How to implement a ground fog GLSL shader

Question

I'm trying to implement a ground fog shader for my terrain rendering engine. The technique is described in this article: http://www.iquilezles.org/www/articles/fog/fog.htm

The idea is to consider the ray going from the camera to the fragment and integrate the fog density function along this ray.

Here's my shader code:

#version 330 core
in vec2 UV;
in vec3 posw;

out vec3 color;

uniform sampler2D tex;

uniform vec3 ambientLightColor;
uniform vec3 camPos;

const vec3 FogBaseColor = vec3(1., 1., 1.);

void main()
{
    vec3 light = ambientLightColor;
    vec TexBaseColor = texture(tex,UV).rgb;

    //***************************FOG********************************************
    vec3 camFrag = posw - camPos;
    float distance = length(camFrag);
    float a = 0.02;
    float b = 0.01;

    float fogAmount = a * exp(-camPos.z*b) * ( 1.0-exp( -distance*camFrag.z*b ) ) / (b*camFrag.z);
    color = mix( light*TexBaseColor, light*FogBaseColor, fogAmount );
}

The first thing is that I don't understand how to choose a and b and what are their physical role in the fog density function.

Then, the result is not what I expect… I have a ground fog but the transition of fogAmount from 0 to 1 is always centered at the camera altitude. I've tried a lot of different a and b but when I don't have a transition at camera altitude, I either have a full fogged or not fogged at all terrain.

I checked the data I use and everything's correct:

• camPos.z is the altitude of my camera
• camFrag.z is the vertical component of the vector going from the camera to the fragment

I can't get to understand what part of the equation cause this.

Any idea about this ?

EDIT : Here's the effect I'm looking for : image1 image2

Answer 1

This is a pretty standard application of atmospheric scattering.

It is discussed under the umbrella of volumetric lighting usually, which involves transmittance of light through different media (e.g. smoke, air, water). In cutting-edge shader-based graphics, this can be achieved in real-time using ray-marching or if there is only one uniform participating medium (as it is in this case -- the fog only applies to air), simplified to integration over some distance.

Ordinarily you would ray-march through participating media in order to determine the properties of light transfer, but this application is simplified to assume a medium that has well-defined distribution characteristics and that is where the coefficients you are confused about come from. The density of fog varies exponentially with distance, and this is what b is controlling, likewise it also varies with altitude (not shown in the equation directly below).

   
_{(source: iquilezles.org)}

What this article introduces to the discussion, however, are poorly named coefficients a and b. These control in-scattering and extinction. The author repeatedly refers to the extinction coefficient as extintion, which really makes no sense to me - hopefully this is just because English was not the author's native language. Extinction can be thought of as how quickly light is absorbed, and it describes the opacity of a medium. If you want a more theoretical basis for all of this, have a look at the following paper.

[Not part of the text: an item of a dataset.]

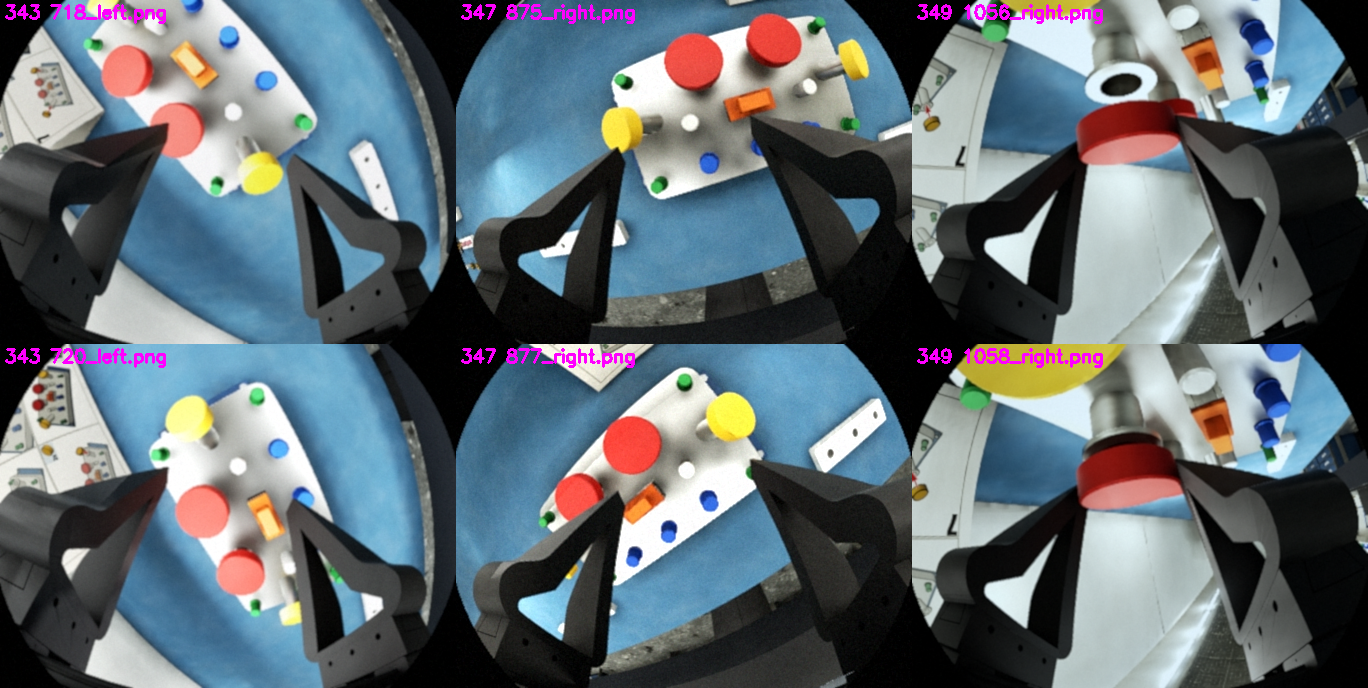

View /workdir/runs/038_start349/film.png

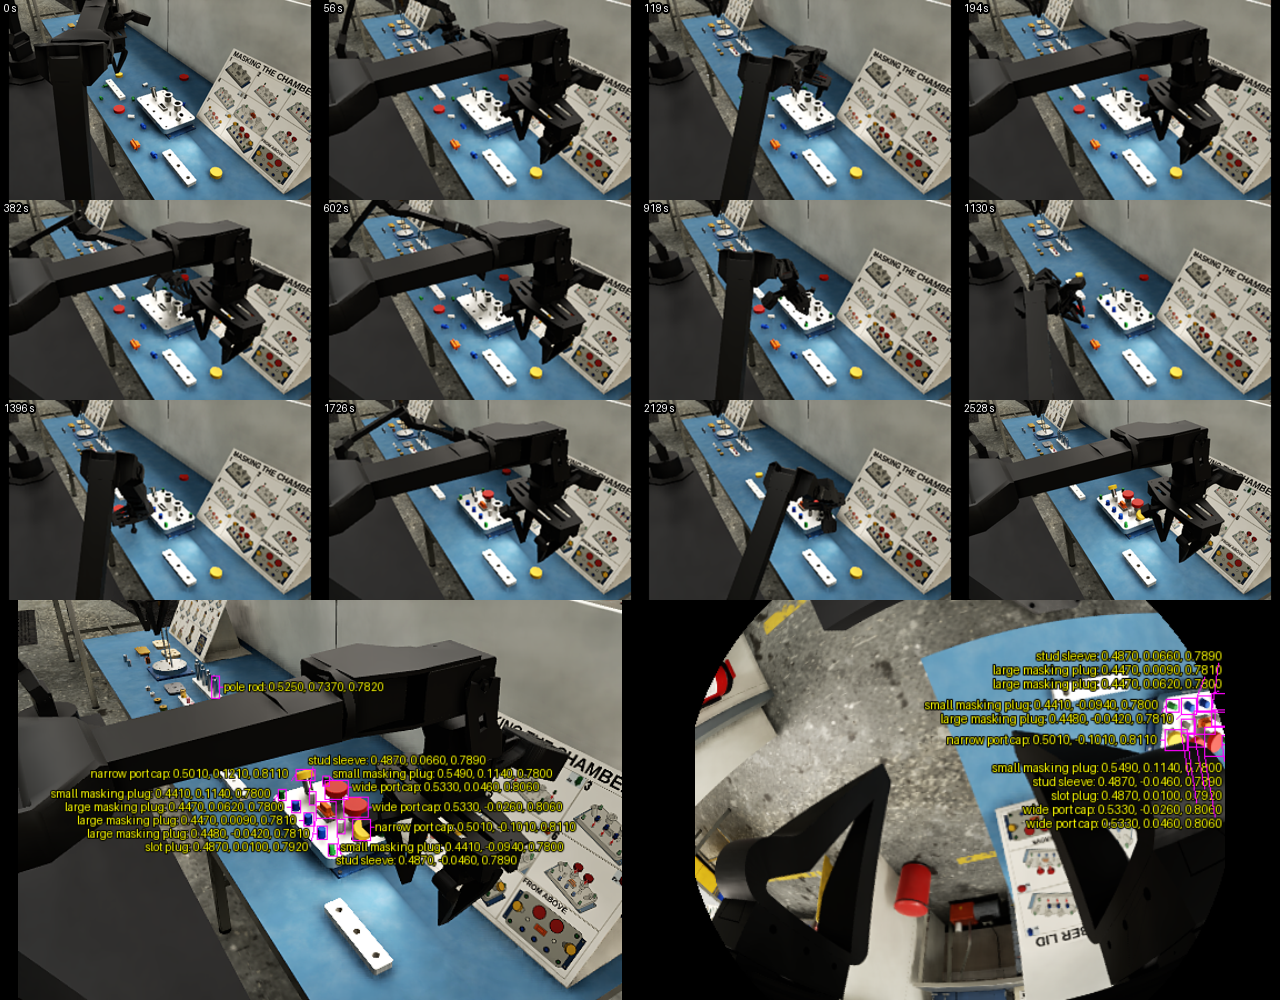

With this in mind, take another look at the code from your article:

vec3 applyFog( in vec3  rgb,      // original color of the pixel
               in float distance, // camera to point distance
               in vec3  rayOri,   // camera position
               in vec3  rayDir )  // camera to point vector
{
    float fogAmount = c*exp(-rayOri.y*b)*(1.0-exp(-distance*rayDir.y*b))/rayDir.y;
    vec3  fogColor  = vec3(0.5,0.6,0.7);
    return mix( rgb, fogColor, fogAmount );
}

You can see that c in this code actually a from the original equation.

More importantly, there is an additional expression here:

   

This additional expression controls the density with respect to altitude. Judging by your implementation of the shader, you have not correctly implemented the second expression. camFrag.z is very likely not altitude, but rather depth. Furthermore, I do not understand why you are multiplying it by the b coefficient.

Answer 2

I found a method that gives the result I was looking for.

The method is described in this article of Eric Lengyel: http://www.terathon.com/lengyel/Lengyel-UnifiedFog.pdf

It explains how to create a fog layer with density and altitude parameters. You can fly through it, it progressively blends all the geometry above the fog.